Where have your friends gone?

We are at the end of Paul’s life. This second letter to Timothy has been filled with emotion and as we come to the end of it Paul is vulnerable as he contemplates on the people he has had in his life.

When I became a Pastor there was a sought after preacher who everyone wanted to hear. Several years ago now a friend attended his funeral. It wasn’t really a Christian funeral, in fact, one of the eulogies came from a work colleague, who said “when he started at work he told us he was a Pentecostal Pastor but then he became one of us” he then quoted something that he was well known for, which wasn’t fitting for any Christian.
What makes men and women move from such places in God to become shadows of who they were?
What do they think about when they’ve walked away?
Do they still pray?
Do they rubbish their experience of God?
Did they have anything to walk away from?

“Do your best to come to me quickly, for Demas, because he loved this world, has deserted me and has gone to Thessalonica. Crescens has gone to Galatia, and Titus to Dalmatia.” (2 Timothy v 9-10)  

Crescens and Dalmatia were seemingly commissioned to represent missionary departures. Paul mentions them matter-of-factly, without emotion or judgment, because their leaving advanced the very cause for which Paul himself was imprisoned.

But Demas? This is where we become sad. Perhaps you know of a Demas?

Some may think it was an abandoning of his salvation. But maybe it wasn’t.

It could be simply this, the choice between looking after an old Apostle trapped in prison, going nowhere, the thrill of missionary journeys having ended, well, it doesn’t sound like fun does it? Demas needed to live his life, he needed to see the world and get what it had to offer him, he had dreams you see. If so, it hurt.

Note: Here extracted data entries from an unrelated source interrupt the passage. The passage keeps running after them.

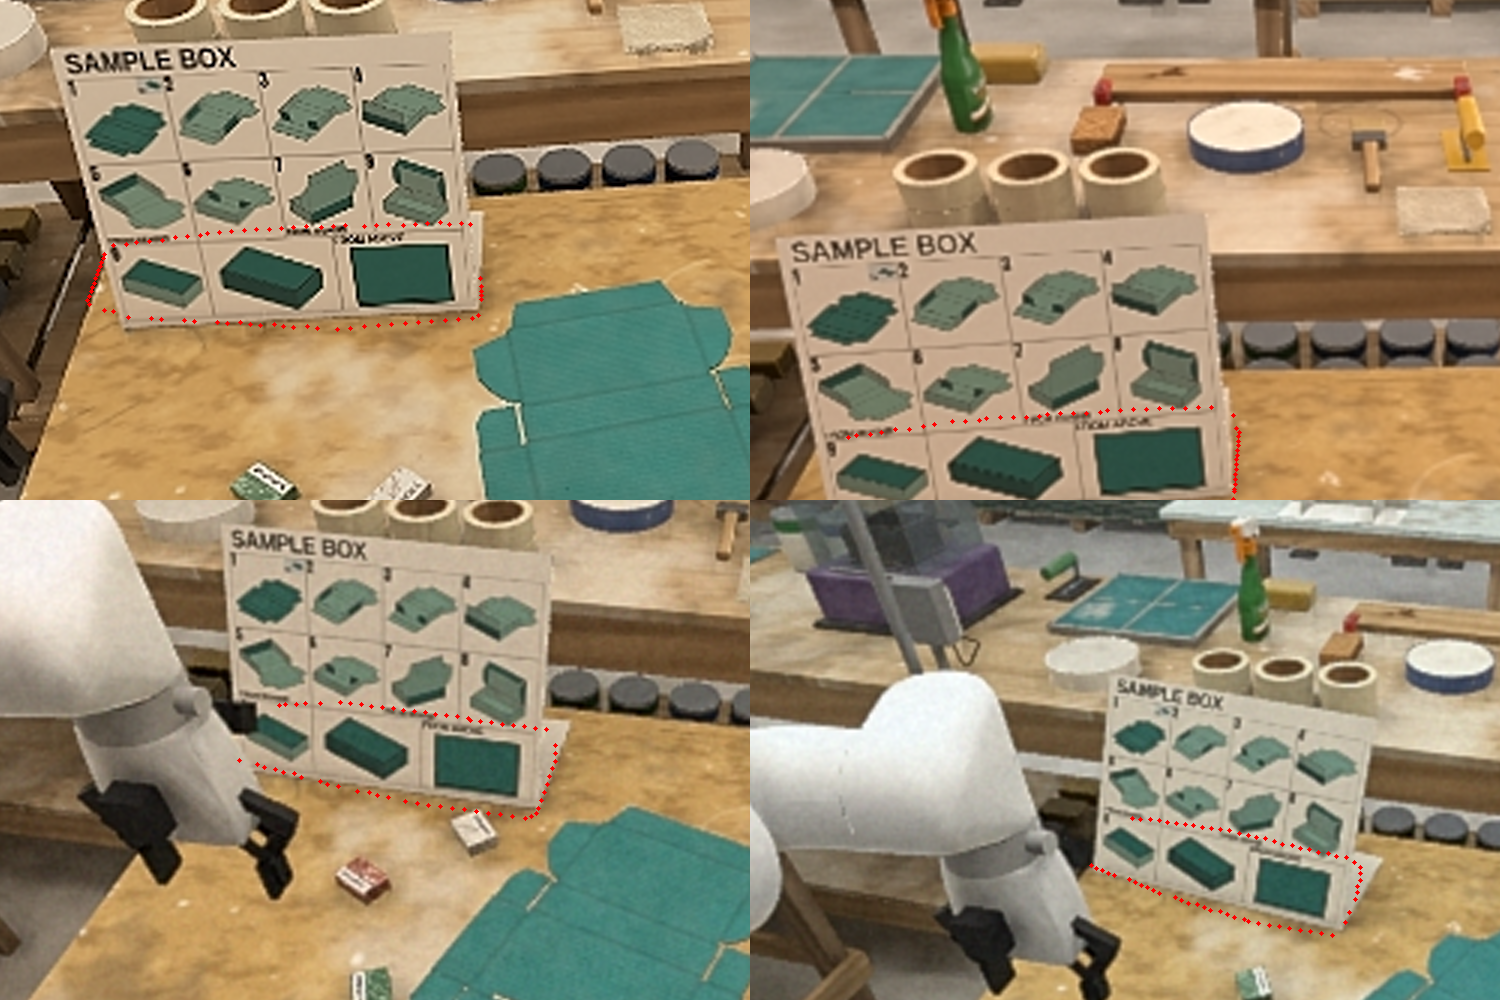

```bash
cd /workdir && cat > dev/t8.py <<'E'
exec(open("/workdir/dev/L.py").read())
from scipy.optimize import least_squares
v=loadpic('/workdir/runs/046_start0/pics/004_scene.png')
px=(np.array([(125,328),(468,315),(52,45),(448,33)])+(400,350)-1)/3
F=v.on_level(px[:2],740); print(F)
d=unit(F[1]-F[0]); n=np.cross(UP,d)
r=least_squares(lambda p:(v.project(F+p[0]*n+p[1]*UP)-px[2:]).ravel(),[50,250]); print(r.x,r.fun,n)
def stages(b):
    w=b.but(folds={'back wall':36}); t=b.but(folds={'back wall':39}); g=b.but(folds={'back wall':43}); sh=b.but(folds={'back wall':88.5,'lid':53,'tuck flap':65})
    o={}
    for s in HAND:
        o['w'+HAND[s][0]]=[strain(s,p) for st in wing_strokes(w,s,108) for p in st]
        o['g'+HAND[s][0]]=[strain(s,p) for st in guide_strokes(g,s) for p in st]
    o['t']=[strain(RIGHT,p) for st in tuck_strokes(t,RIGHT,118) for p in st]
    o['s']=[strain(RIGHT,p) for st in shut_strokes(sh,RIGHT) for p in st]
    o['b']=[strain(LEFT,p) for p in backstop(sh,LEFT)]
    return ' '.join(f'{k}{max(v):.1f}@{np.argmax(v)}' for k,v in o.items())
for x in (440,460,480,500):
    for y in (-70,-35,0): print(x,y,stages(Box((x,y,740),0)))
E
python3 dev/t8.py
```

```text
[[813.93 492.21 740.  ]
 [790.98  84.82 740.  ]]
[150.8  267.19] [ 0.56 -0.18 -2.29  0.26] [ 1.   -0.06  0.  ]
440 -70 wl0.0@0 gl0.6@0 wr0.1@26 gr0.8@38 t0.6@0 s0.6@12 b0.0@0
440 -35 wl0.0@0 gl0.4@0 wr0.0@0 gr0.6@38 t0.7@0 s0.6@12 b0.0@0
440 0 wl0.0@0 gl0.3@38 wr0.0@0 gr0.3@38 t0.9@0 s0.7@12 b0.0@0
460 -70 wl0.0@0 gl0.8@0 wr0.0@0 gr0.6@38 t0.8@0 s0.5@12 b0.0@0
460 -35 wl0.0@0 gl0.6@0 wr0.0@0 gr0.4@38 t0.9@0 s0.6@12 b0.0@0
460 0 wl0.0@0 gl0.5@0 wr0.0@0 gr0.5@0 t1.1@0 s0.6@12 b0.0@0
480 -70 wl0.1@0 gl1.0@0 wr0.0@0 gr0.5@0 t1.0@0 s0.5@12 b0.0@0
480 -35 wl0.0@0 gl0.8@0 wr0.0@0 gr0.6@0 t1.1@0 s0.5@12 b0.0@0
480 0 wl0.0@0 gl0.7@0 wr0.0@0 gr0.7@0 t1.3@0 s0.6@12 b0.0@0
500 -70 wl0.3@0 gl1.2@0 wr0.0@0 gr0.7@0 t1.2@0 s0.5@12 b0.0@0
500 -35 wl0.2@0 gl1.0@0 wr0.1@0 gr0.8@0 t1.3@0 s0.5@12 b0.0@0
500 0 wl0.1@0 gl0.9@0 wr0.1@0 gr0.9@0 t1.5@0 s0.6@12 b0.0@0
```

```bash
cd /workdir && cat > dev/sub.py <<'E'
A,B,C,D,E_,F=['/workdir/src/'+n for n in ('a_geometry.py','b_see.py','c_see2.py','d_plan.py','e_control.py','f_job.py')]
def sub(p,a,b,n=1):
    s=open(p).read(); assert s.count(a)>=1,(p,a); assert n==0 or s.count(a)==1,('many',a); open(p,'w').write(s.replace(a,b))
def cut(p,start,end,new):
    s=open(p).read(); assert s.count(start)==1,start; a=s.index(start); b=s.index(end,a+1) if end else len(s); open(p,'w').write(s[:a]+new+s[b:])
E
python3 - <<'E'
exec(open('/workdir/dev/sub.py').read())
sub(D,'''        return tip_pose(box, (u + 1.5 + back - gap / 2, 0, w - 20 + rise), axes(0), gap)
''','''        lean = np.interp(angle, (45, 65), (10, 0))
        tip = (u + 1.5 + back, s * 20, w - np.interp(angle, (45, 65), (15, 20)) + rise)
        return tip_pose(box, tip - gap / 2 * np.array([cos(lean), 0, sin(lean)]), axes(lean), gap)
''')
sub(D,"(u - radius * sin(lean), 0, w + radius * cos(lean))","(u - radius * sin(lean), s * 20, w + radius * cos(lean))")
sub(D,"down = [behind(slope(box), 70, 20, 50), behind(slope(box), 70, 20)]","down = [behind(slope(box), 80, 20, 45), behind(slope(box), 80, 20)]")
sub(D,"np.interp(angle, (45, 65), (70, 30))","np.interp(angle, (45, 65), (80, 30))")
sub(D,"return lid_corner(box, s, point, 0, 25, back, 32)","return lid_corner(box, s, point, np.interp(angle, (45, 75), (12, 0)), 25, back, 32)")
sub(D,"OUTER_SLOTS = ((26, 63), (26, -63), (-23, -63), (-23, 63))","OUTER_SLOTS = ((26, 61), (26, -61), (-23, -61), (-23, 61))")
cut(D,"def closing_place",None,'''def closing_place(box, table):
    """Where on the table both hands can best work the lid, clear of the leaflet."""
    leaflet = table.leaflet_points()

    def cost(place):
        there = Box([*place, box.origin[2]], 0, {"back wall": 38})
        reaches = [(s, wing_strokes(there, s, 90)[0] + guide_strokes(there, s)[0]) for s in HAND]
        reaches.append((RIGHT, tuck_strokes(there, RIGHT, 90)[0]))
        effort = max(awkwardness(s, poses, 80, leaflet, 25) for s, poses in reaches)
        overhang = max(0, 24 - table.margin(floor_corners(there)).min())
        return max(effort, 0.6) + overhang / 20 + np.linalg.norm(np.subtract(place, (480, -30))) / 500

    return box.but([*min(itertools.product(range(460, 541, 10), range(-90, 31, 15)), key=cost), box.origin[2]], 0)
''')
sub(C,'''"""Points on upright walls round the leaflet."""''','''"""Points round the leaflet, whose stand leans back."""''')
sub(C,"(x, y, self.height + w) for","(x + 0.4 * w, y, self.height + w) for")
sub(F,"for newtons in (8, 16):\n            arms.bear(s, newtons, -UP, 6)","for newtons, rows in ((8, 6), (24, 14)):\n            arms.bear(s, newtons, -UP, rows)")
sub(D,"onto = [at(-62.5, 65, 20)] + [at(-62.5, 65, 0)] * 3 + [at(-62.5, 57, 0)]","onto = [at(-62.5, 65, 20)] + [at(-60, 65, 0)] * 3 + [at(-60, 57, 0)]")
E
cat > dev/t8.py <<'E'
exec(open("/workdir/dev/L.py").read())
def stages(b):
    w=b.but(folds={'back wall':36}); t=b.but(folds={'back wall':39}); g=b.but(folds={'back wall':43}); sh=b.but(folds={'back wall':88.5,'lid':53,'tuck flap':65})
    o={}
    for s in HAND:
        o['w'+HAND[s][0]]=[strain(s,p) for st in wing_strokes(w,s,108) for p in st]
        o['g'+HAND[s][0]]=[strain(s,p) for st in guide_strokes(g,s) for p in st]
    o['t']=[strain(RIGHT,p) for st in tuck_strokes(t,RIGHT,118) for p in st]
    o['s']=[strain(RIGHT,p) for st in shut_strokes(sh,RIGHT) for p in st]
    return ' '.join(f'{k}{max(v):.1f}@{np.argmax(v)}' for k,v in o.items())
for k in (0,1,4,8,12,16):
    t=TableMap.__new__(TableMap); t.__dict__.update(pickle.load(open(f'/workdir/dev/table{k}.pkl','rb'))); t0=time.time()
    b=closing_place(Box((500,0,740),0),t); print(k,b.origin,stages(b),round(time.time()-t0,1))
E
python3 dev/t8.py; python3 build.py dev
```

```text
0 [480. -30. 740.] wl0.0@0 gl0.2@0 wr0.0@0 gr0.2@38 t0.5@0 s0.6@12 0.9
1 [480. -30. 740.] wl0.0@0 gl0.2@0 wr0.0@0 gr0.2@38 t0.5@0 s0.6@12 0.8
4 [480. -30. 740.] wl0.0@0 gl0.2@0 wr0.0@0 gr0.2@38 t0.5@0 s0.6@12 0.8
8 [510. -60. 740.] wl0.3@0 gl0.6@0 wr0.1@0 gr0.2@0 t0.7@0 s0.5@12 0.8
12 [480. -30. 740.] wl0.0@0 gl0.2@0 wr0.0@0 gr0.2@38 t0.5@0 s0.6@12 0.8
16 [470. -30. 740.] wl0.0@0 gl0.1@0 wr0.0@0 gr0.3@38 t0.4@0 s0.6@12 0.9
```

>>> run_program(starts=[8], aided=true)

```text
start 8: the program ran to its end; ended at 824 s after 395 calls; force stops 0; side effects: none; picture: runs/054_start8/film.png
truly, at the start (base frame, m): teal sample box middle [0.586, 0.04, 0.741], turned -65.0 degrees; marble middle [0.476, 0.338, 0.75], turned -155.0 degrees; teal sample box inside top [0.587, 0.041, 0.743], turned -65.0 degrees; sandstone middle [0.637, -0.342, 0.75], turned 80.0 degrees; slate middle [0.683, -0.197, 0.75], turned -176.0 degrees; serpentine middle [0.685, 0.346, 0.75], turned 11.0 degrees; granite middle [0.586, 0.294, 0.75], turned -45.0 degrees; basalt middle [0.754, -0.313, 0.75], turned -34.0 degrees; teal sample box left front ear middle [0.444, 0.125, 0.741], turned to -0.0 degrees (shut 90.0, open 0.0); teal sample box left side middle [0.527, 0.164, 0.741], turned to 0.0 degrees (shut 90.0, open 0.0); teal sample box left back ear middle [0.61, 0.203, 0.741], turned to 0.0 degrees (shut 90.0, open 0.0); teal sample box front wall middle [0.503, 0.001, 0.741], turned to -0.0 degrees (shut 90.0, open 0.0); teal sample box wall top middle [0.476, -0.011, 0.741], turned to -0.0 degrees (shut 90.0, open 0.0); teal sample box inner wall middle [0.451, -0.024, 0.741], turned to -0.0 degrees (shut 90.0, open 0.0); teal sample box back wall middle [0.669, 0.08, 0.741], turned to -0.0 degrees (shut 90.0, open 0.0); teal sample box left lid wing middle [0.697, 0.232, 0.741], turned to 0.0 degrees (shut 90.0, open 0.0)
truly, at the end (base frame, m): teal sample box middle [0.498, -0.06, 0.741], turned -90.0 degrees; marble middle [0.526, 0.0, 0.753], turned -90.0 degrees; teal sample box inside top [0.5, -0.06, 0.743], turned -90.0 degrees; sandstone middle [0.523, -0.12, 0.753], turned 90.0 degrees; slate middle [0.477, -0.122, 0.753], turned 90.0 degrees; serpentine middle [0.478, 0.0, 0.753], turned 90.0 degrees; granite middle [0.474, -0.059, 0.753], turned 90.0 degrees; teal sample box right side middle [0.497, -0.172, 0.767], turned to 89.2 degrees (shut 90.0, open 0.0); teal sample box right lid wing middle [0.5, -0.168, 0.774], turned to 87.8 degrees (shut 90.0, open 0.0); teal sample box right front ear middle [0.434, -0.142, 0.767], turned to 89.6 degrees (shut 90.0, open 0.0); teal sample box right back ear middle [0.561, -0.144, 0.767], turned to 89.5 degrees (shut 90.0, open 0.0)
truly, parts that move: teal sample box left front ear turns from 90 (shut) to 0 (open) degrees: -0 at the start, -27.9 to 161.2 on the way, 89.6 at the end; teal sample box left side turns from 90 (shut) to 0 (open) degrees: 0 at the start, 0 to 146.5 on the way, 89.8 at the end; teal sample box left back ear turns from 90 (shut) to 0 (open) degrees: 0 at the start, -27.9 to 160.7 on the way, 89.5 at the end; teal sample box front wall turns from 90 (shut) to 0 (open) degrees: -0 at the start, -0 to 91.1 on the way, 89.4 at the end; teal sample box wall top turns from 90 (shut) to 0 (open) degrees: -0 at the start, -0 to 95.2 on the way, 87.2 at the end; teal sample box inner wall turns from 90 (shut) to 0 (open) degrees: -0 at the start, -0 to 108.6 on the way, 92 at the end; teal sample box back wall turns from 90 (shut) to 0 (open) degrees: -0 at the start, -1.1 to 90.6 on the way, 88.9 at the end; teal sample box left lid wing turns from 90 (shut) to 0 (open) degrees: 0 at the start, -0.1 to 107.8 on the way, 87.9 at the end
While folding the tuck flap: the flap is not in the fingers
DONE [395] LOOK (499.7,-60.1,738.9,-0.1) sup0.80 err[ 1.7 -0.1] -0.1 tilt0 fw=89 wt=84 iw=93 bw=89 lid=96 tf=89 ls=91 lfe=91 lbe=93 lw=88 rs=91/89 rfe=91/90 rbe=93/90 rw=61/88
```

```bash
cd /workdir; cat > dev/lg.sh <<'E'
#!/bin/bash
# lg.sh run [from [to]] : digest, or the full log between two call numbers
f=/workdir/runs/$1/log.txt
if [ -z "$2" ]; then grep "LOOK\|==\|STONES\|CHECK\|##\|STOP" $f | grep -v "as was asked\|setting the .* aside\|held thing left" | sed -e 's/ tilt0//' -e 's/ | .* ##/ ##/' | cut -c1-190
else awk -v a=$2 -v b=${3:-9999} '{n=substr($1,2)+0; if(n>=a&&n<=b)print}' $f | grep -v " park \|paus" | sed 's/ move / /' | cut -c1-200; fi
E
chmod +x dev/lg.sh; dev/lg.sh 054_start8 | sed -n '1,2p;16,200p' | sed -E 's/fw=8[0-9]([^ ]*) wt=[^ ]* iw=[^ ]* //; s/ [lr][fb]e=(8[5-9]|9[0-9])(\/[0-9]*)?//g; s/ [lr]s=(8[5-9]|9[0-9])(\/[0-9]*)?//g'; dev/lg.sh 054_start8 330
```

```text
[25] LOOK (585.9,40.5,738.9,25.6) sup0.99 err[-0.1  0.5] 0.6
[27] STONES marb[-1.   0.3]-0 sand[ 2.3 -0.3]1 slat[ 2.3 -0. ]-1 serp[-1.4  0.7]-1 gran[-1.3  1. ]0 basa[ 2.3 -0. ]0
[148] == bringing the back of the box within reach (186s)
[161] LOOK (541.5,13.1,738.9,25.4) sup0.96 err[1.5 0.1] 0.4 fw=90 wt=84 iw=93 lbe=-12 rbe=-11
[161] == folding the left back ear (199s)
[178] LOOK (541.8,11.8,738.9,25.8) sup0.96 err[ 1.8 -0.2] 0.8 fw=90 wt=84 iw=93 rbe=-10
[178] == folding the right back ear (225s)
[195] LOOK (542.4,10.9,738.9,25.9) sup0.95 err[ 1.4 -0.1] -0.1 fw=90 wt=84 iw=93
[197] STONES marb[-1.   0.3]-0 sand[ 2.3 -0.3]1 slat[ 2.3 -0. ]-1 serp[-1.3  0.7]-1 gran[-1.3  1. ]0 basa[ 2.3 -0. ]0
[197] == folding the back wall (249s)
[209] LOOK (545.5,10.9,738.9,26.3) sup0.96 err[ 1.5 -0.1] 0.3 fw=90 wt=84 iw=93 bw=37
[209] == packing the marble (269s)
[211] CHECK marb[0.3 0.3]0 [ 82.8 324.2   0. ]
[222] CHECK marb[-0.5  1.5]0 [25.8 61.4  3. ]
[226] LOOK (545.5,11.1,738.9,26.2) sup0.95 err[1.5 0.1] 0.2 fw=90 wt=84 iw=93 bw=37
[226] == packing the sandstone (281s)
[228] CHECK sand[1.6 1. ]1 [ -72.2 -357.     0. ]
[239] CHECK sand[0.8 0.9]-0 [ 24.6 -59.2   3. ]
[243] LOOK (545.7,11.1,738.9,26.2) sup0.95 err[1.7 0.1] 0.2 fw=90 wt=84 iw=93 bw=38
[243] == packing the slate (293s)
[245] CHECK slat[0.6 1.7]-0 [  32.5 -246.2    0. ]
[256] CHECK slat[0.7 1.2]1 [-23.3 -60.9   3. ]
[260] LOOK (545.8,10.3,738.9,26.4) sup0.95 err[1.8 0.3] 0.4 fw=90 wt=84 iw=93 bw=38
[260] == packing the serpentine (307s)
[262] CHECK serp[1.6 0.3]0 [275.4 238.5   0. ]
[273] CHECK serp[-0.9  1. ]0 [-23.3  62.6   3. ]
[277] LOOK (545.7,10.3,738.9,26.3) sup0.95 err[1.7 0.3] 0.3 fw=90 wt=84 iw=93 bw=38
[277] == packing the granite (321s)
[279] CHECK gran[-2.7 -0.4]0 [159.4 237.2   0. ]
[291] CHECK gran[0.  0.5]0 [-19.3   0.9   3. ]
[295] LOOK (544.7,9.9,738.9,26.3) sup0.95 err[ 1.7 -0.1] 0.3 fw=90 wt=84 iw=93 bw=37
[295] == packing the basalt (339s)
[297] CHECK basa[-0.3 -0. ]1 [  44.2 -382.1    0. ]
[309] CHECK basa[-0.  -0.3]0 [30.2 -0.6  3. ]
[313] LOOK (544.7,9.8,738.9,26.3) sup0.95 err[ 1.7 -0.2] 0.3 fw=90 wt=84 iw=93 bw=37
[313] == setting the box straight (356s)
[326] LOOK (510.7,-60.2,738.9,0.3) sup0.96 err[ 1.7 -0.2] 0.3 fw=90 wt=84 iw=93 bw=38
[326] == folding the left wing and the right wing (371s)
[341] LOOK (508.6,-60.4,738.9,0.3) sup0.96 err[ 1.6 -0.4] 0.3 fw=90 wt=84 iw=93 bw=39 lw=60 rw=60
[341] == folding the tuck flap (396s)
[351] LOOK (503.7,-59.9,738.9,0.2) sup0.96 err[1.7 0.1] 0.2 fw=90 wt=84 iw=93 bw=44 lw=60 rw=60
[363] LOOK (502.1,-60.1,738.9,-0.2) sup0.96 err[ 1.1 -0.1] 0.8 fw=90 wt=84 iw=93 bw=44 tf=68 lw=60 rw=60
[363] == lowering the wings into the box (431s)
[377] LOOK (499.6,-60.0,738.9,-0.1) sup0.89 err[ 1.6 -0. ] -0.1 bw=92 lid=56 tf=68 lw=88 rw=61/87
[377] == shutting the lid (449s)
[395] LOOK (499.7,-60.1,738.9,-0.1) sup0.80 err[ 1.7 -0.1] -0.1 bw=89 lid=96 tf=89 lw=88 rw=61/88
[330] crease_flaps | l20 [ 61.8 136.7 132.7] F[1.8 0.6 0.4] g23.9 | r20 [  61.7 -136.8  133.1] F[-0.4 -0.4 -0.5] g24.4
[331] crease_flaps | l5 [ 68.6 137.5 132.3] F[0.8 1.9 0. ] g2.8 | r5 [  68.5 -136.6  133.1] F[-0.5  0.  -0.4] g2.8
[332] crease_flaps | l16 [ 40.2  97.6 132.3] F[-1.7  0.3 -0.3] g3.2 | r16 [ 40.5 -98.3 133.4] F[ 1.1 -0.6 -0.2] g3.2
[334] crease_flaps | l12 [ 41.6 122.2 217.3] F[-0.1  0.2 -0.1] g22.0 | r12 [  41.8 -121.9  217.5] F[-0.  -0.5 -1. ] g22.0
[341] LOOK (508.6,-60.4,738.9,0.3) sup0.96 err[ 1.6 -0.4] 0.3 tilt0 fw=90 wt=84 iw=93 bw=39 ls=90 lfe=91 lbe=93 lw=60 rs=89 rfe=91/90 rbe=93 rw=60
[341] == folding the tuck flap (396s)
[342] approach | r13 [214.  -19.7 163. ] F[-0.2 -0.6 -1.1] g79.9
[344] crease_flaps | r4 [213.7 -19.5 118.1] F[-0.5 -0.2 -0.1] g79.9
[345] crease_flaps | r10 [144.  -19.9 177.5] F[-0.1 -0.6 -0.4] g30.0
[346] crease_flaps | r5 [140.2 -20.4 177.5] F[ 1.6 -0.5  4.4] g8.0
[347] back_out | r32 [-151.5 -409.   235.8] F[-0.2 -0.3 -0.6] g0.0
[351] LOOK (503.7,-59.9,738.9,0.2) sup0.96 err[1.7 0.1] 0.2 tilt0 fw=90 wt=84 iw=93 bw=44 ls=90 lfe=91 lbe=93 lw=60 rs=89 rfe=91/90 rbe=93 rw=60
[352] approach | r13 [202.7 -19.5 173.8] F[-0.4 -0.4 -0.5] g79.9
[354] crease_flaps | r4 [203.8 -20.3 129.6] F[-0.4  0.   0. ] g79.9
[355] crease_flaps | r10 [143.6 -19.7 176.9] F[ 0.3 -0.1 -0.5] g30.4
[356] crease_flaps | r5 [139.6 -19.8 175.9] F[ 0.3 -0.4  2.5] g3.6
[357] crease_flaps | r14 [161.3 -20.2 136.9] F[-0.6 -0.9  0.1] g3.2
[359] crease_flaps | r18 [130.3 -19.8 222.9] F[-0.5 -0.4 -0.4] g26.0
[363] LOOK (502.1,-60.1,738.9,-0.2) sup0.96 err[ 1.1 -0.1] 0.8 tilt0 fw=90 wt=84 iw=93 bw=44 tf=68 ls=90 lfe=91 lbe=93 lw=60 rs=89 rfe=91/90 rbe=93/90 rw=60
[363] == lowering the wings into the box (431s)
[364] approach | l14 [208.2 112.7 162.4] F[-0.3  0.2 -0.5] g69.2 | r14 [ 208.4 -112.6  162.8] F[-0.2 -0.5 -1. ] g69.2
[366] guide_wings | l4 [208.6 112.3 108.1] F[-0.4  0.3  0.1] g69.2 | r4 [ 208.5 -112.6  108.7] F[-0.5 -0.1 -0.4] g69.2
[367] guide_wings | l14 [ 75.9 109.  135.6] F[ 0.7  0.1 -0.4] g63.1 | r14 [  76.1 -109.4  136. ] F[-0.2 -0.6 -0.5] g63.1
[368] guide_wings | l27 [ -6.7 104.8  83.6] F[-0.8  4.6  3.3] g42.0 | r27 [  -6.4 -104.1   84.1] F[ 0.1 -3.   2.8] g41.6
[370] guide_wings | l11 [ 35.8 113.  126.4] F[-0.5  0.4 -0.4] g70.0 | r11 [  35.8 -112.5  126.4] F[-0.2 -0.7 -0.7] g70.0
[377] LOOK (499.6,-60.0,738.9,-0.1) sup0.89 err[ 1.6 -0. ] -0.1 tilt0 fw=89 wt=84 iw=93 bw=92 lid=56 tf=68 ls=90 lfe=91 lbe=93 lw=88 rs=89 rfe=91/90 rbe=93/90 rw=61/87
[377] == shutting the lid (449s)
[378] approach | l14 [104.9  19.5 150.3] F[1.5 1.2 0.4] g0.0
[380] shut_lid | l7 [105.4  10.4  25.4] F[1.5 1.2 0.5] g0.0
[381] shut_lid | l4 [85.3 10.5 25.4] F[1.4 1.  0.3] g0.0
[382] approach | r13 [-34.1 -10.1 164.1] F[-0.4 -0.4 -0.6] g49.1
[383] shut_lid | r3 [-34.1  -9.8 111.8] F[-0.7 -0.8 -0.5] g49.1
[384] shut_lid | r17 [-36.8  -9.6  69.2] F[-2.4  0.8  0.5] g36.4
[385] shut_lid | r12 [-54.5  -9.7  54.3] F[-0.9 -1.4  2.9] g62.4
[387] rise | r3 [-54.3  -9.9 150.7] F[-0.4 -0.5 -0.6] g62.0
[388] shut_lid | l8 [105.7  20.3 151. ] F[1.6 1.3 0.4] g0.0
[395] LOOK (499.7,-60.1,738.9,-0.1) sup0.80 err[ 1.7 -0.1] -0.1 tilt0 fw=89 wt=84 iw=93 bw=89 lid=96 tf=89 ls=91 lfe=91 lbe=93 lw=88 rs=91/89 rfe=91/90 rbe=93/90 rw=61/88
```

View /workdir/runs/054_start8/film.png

This wasn’t a fair-weather friend walking away, this was a close associate, someone who had seen the power of the gospel firsthand, someone who had witnessed Paul’s unwavering faith through previous imprisonments.

This makes his desertion all the more painful. It’s one thing to be abandoned by strangers; it’s another to be left by those who once stood beside you in the work of the kingdom.

We don’t know what became of Demas after Thessalonica. Did he ever return? Did he find what he was looking for in the temporal pleasures of this world? History is silent on his ultimate fate.

The question remains: When the cost of faithfulness rises, what will our response be? Will we, like Demas, choose the temporary comfort of this world?

The choice, as it was for Demas, remains ours.

If you had a friend who became a Demas, it will have hurt you but draw comfort as Paul looks back on those that were with him, some stayed and some left, yet he has remained faithful to God.